Blistering emulsion driving me nuts.

Caporegime
Joined
8 Jan 2004
Posts
33,042
Location
Rutland
Moved into a new house a month and a bit ago, started decorating having very minimal past experience.

I've hit a problem with the first room. Tried to paint over the matt white emulsion on the walls with some Dulux matt. A few raised areas came up, put a second coat on to see if they'd be noticeable and more came up.

Small blisters around 5-10mm came up. When you poke them it all comes away leaving bare plaster board.

I've scraped all the worst areas back to plaster, sanded and put some Dulux plaster sealant then polyfilla on which does the trick for that area, but then when I wipe the walls down to paint bubbles come up in the untreated areas without fail.

Anyone come across this before? Am I just going to end up completely stripping the walls back to plaster?
 
If you're painting straight onto plaster you need to use a coat of watered down white emulsion first so that it sticks properly. There are products that help create a sticky layer however that should do the trick - give it a quick google :)
 
I'd tried just pairing on the old emulsion first which isn't working as it just blister.

Trying to decide weather to strip the whole room back to plaster or just keep treating the troublesome areas.
 
Could you try test the plaster by painting water on the bare plaster? If it's not getting absorbed pretty quickly then the plaster has been sealed - usually with pva. Probably best asking in a decent diy place on how to get the paint to stick.
 
I had this where we stripped wood chip off and was lazy and left some of the latent glue on the board. Had to make sure we washed all the paste off the next time.

We used green scouring pads and changing the water over and over again.
 
Had something like this earlier in the year but it could be different.

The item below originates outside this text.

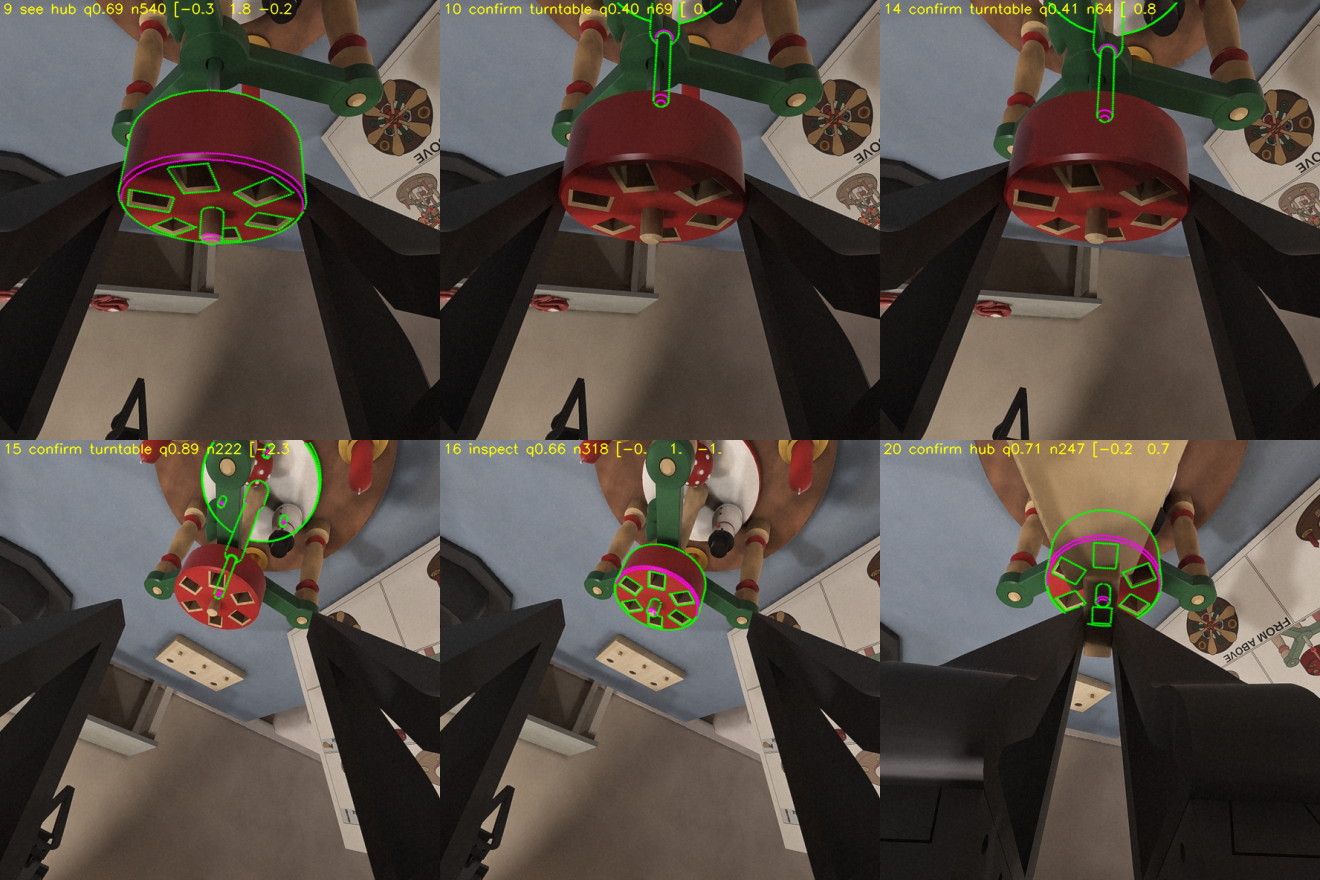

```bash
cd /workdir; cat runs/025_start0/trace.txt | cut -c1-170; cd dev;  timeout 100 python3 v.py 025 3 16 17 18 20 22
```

The wet paint I was putting on was causing the old paint (which was actually new from the last owners a year before) to swell up as bubbles as it wasn't bonded to the plaster behind properly. Attacking the old paint more vigorously with a palette knife resulted in it coming off in huge sheets with traces of black mould between the plaster and paint sheet.

Much paint stripping, scrubbing and sealing of plaster later it has two coats of silk paint on which seems to have bonded well this time
 
Can you not pva the wall, or certainly a test area let it dry then paint
Can't paint onto PVA.
Although thinking about it, what is wrong in putting a latex based paint onto pva'd wall?

I've heard something about different types of paint don't react well to each other, need a pro painter to confirm though.